In truth, Lavoe, a skinny dude with something of a ditty-bopper slouch, was never my favorite. Compared to some of the other great voices — Cheo Feliciano, Rubén Blades, and Ismael Miranda, to say nothing of the incomparable Tito Rodriguez — he sounded nasal, even creaky, like somebody's hick grandfather. But coño, hombre, he took command of a stage. Salsa requires precision as much as emotion, a hard-wired feel for the rhythm, and an infallible instinct for the clave beat. The guys on the stage are all percussionists, even the wind instrumentalists. And from the perspective of the dance floor, Lavoe was one of the magicians who could make it all work.

A distinctive part of Lavoe, I think, was that he never really crossed over from Puerto Rico to the United States; he always nurtured that jíbaro connection. When he performed, there was directness to him, the attitude of a man saying: "Let me explain myself. I'm often misunderstood, but I'm a person of dignity and joy." His Spanish-speaking audience loved him for it, always perceiving him as a great man of the people rather than as a romantic heartthrob.

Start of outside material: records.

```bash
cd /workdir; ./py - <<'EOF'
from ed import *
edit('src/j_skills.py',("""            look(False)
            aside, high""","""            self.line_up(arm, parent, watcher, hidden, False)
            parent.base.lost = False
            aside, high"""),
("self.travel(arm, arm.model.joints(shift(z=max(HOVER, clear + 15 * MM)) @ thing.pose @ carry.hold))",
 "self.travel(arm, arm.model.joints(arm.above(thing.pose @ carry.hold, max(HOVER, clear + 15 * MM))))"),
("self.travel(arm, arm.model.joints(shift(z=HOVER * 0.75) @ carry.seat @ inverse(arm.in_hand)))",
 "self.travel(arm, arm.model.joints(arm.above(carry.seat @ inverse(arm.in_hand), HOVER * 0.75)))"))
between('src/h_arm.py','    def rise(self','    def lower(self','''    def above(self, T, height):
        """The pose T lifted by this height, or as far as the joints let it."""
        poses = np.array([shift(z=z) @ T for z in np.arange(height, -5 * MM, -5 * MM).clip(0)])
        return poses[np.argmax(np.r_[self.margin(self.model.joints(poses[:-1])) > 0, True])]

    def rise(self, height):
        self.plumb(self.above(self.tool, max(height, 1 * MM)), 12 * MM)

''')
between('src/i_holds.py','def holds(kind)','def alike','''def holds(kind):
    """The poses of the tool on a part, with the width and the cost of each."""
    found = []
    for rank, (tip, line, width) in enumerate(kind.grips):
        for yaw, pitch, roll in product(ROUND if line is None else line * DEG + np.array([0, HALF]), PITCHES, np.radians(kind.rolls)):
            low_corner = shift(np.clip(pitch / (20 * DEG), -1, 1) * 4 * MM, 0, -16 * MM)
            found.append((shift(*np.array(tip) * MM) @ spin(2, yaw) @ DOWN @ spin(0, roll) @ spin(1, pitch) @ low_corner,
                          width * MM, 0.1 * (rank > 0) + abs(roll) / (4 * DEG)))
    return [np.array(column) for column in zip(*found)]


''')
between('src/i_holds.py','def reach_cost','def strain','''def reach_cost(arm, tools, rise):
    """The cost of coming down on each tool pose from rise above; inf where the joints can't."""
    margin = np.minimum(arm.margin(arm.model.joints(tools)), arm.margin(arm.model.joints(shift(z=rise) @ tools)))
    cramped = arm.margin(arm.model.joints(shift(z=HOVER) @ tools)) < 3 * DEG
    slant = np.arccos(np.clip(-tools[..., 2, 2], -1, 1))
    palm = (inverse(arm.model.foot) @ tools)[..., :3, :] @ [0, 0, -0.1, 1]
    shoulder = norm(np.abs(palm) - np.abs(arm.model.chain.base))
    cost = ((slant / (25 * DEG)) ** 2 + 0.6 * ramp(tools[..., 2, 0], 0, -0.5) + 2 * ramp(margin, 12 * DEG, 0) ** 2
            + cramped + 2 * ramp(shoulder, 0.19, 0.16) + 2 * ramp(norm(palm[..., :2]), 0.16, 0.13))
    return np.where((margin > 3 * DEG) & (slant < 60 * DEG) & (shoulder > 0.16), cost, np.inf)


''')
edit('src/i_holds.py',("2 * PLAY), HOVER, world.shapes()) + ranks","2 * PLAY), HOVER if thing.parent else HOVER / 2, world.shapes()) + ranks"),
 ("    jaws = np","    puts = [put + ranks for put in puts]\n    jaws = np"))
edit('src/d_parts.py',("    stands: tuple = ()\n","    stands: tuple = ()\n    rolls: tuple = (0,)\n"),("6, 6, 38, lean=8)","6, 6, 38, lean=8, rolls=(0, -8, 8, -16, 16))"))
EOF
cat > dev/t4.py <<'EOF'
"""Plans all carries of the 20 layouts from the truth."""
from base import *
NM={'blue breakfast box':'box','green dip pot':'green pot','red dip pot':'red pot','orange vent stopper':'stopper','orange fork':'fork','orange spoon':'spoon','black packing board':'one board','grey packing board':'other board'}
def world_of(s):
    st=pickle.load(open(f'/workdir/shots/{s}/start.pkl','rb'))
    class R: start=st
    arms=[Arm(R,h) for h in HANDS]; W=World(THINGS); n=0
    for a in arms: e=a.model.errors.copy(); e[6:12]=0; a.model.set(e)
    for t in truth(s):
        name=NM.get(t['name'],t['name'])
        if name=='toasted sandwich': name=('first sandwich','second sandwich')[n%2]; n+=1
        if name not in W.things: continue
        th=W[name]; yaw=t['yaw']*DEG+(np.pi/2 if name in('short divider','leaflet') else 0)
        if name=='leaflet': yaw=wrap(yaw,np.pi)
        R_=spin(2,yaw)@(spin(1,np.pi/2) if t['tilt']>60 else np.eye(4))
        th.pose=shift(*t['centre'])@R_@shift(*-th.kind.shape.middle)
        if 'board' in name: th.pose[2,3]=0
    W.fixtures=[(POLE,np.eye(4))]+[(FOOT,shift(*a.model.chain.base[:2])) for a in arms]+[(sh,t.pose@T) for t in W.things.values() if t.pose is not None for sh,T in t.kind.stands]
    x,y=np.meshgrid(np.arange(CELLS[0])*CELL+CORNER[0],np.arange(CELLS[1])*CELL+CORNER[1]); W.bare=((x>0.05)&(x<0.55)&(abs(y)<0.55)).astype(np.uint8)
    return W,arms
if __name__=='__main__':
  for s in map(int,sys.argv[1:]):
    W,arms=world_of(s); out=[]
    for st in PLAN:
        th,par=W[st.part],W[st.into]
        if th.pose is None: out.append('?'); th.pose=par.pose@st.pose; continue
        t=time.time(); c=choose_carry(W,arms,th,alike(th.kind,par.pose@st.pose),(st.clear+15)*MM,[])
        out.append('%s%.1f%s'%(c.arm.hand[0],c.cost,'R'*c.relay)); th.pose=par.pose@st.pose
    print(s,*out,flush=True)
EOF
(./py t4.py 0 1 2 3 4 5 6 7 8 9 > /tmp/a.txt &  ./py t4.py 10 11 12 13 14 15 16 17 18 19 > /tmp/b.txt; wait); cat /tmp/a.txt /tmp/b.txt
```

The drugs? The movie doesn't say it, but habits must have been sustained by the grueling routine of the so-called cuchifrito circuit. Playing two or three nightclub gigs a night (bars could serve liquor until 4 a.m.), then grinding away till dawn at an after-hours club took a lot of strength. Lavoe didn't have the iron determination of some of the younger bandleaders. I remember one night in 1981 or 1982, standing with his musicians, one or two of them world-class percussionists who put in time with the Fania All-Stars, in front of a Bronx nightclub. Everybody was fidgeting restlessly, waiting for Héctor. It was the band's third stop that night. No Héctor Lavoe, no gig, no fee from the club. Héctor never showed. There were a lot of pissed-off musicians and customers. That might have been the beginning of the end for Héctor Lavoe.